Fluoridation is stopped — and teeth get better
The town of Kuopio, in eastern Finland, was fluoridated in 1959. But owing to strong opposition by different civic groups, water fluoridation was stopped at the end of 1992. It was a perfect opportunity to examine the consequences of this discontinuation on dental health. If the theory that fluoride prevented caries was correct, then discontinuing fluoridation should lead to increases in caries. To test this, in 1992 and 1995, independent random samples of all children aged 6, 9, 12 and 15 years were drawn from Kuopio with a nearby low-fluoride town, Jyvaskyla, whose distribution of demographic and socio-economic characteristics was fairly similar to Kuopio's acting as the control group. Dental caries was registered clinically and radiographically by the same two calibrated dentists in both towns.
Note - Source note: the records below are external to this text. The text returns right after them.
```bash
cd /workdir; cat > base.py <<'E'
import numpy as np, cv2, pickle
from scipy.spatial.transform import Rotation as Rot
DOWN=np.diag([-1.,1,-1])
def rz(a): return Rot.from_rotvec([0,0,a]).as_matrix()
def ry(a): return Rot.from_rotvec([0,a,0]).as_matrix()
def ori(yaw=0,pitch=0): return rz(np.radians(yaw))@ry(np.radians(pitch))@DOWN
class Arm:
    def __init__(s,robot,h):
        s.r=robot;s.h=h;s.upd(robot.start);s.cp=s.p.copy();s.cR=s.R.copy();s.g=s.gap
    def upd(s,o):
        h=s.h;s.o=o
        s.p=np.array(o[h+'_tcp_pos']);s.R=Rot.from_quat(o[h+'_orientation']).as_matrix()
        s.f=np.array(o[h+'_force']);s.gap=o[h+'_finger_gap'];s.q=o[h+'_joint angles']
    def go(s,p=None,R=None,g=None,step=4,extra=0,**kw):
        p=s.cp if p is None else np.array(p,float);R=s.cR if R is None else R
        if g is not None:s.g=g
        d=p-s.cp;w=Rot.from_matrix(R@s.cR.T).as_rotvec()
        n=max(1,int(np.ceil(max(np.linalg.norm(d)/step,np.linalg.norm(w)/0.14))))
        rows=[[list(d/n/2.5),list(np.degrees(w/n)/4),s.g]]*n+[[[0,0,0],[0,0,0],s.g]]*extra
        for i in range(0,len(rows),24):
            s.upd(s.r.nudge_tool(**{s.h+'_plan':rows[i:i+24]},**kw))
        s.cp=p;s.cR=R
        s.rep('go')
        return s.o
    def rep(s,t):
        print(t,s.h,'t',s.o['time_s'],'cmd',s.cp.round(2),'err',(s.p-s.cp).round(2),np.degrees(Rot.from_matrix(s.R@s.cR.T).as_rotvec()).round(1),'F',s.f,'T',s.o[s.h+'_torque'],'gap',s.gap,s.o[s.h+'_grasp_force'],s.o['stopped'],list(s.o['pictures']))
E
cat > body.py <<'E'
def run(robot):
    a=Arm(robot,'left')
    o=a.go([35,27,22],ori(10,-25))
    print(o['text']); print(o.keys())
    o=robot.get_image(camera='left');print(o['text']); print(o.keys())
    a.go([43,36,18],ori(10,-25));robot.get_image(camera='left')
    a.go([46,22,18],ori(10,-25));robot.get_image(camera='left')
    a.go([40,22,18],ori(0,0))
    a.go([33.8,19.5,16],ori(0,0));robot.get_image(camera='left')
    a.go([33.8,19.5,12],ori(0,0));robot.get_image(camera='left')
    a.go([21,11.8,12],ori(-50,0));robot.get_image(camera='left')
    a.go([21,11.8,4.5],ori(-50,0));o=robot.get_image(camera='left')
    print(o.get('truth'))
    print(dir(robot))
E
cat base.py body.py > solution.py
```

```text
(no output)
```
In 1992 the mean DMFS values were lower in the fluoridated town for the two older age groups but no meaningful differences for the two younger age groups. In 1995, the only difference with possible clinical significance was an eighteen percent reduction found in the 15-year-olds in fluoridated Kuopio. In that year, a decline in caries was seen in the two older age groups in the non-fluoridated town.
In spite of water fluoridation having ceased, there was no indication of any increasing trend of caries in Kuopio.
The researchers considered that, perhaps, caries were prevented by better or more aggressive dental care. But in fact the numbers of fluoride varnish and sealant applications had decreased sharply in both towns. The researchers conclude that there was no evidence that the cessation of water fluoridation was having a detrimental effect and the decline of caries in the two towns had little to do with professional preventive measures performed in dental clinics.